Credit union loan growth remained in the gutter in October with only residential second mortgages, home equity lines of credit (HELOCs) and credit cards showing strong gains from a year earlier.

America’s Credit Unions (AmCU) reported that the total non-commercial loan balance Oct. 31 was 1.6% higher than a year earlier and up 0.2% from September, compared with an average September-to-October gain 0.6% from 2015 through 2024.
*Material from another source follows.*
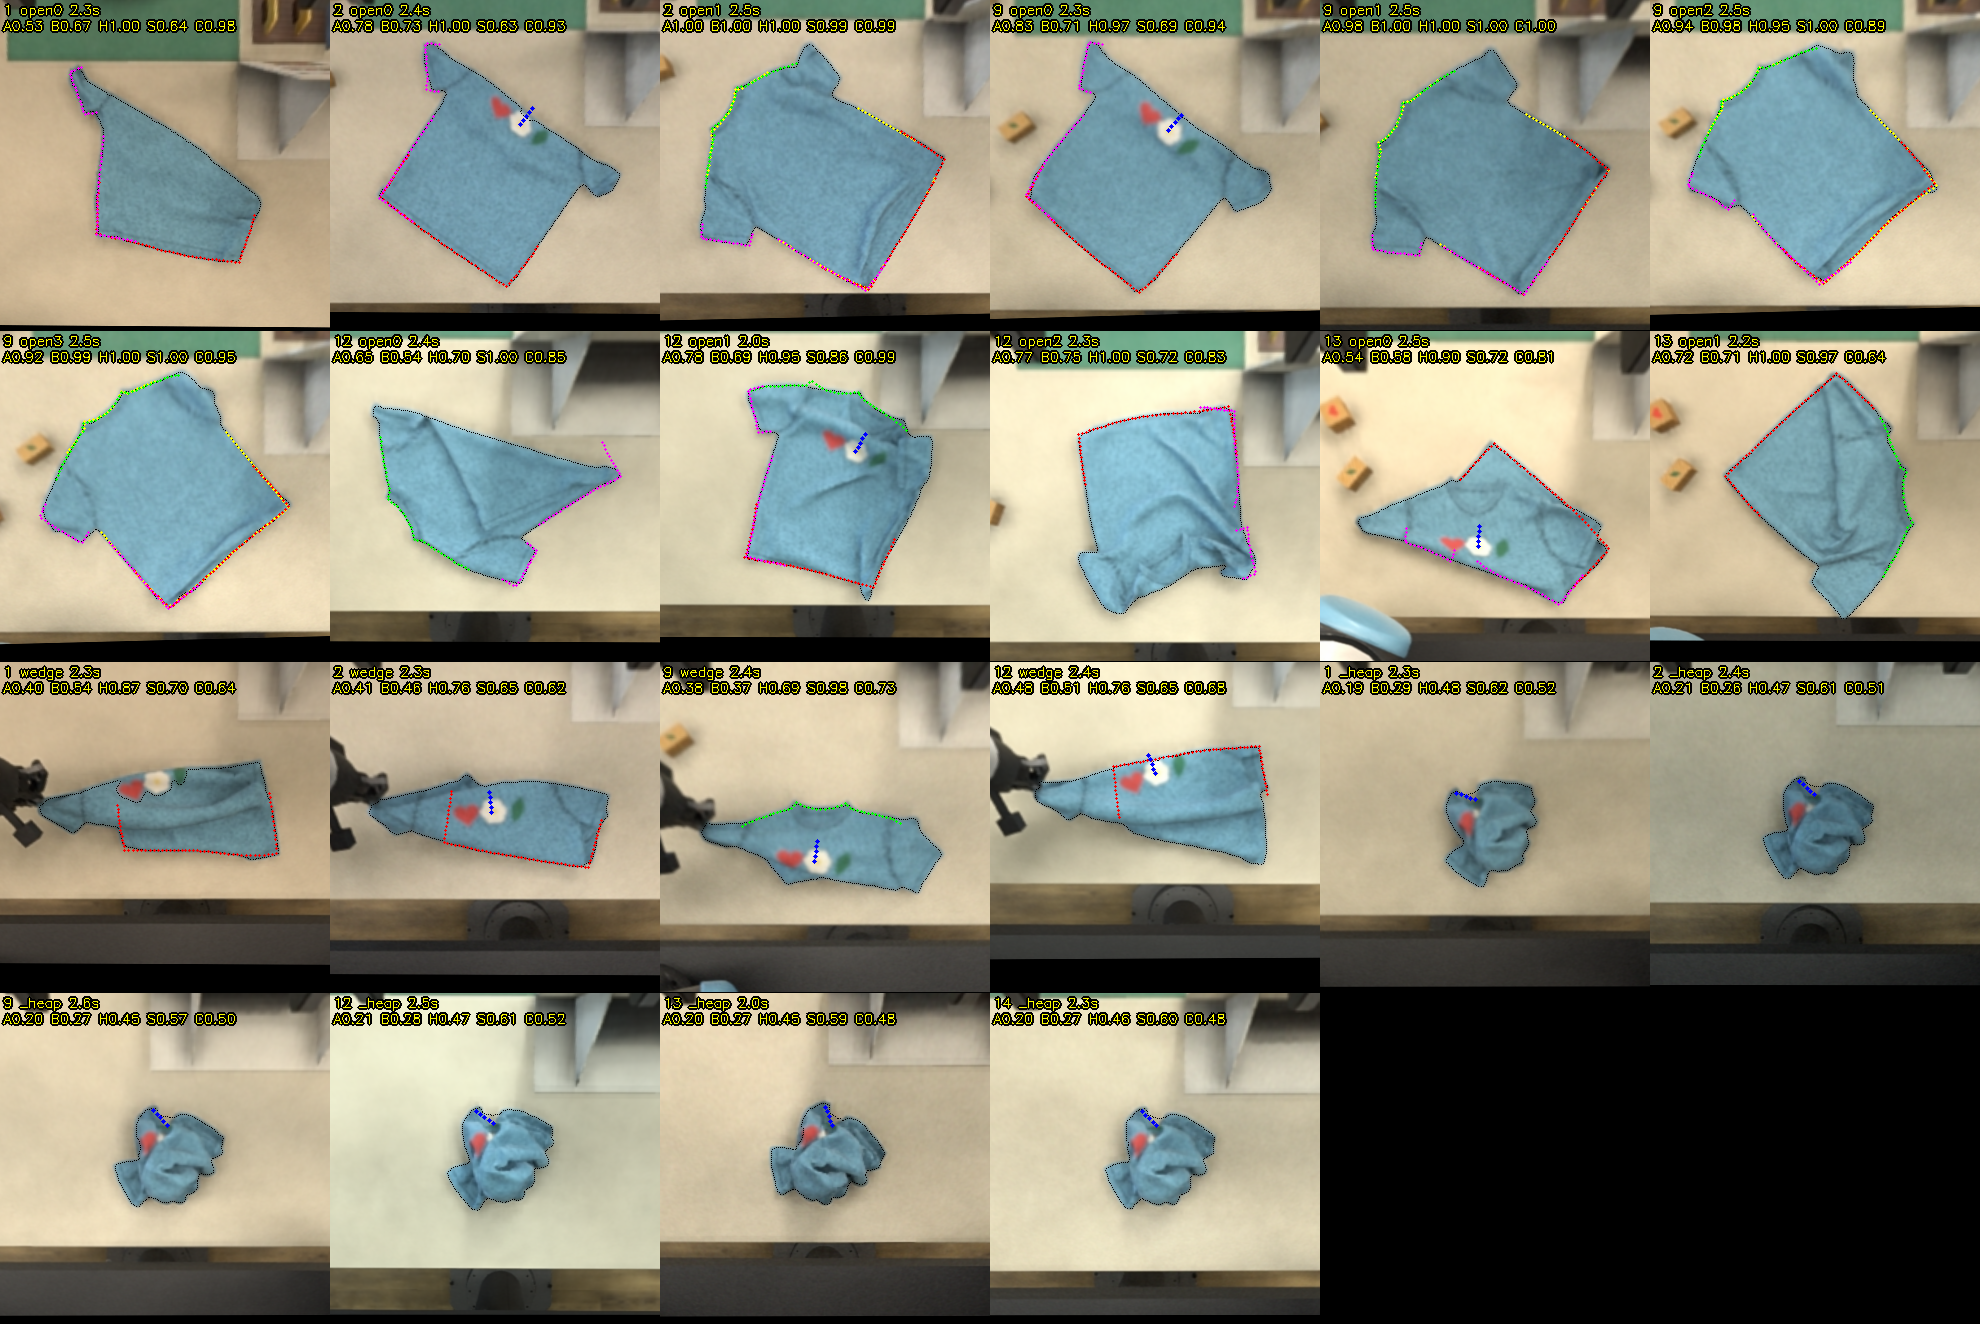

Credit union lending weakened considerably after the Fed began raising interest rates, and has continued to worsen since it began lowering rates. The average 12-month gain fell from 8.1% from January 2012 through December 2023 to 2.2% for January 2024 through September 2025. The 1.6% gain through October was an improvement from a 1.2% low in August.

Weakening car lending has been one of the major culprits. While October’s 0.3% gain from a year earlier was anemic, it marked the first month since April 2024 that credit unions showed a 12-month gain their auto loan portfolio.

However, auto loans fell 0.1% from September, compared with the 10-year average month-to-month gain of 0.6%.

Personal loans, which make up most of the rest of consumer term loans, also continued to falter.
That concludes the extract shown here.